I use a timer to keep track of time limitations. The timer runs through openings, examination, and closings. I typically will stop the timer if I am asking a question of the party so I don't affect that party's time. I try my best to apprise you of how much time remains, but please don't count on my doing so.  
When your presentation follows the statutorily-prescribed factors, I am able to rule on the issue more quickly. For example, presenting evidence in a legal decision-making/parenting time dispute in the order of the factors in A.R.S. secs. 25-403 and 403.01 is very helpful. Transitional statements also assist the Court. For example, you might say to witness, "Turning your attention to factor number 4, please describe the child's adjustment to home, school, and community." Once the witness has testified to the factors in the statutes, have the witness address any other facts that you believe are relevant to the issue. Similarly, if relocation is an issue, present evidence that addresses the factors in A.R.S. sec. 25-408 in order. Likewise, if spousal maintenance is an issue, first present evidence as to the factors in A.R.S. sec. 25-319(A) and then the factors in A.R.S. sec. 25-319(B), directing me to each of those factors as you proceed.

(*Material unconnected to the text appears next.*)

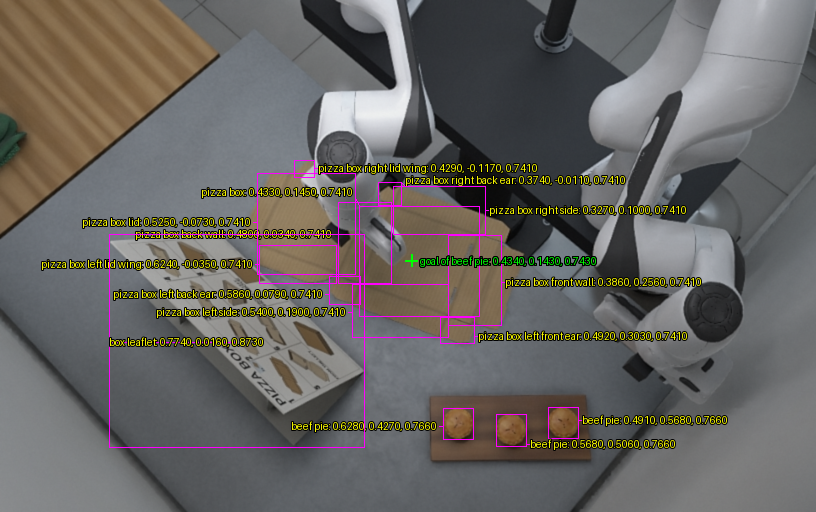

Courtroom Etiquette Silence all electronic devices before entering the courtroom. During evidentiary hearings, parties and witnesses must turn off phones.  
We record the proceedings electronically. Counsel should stand when stating their appearance. I prefer that parties and counsel remain seated at the counsel table when questioning witnesses(rather than standing up at counsel table) because of microphone locations. If counsel (or unrepresented parties) prefer to stand when addressing the Court or a witness, I ask that they use the podium (if one is available). To ensure a good record, please remember to speak into the microphone.  
Counsel should ask (once per witness) for permission to approach a witness or the other party to hand him/her exhibits, etc.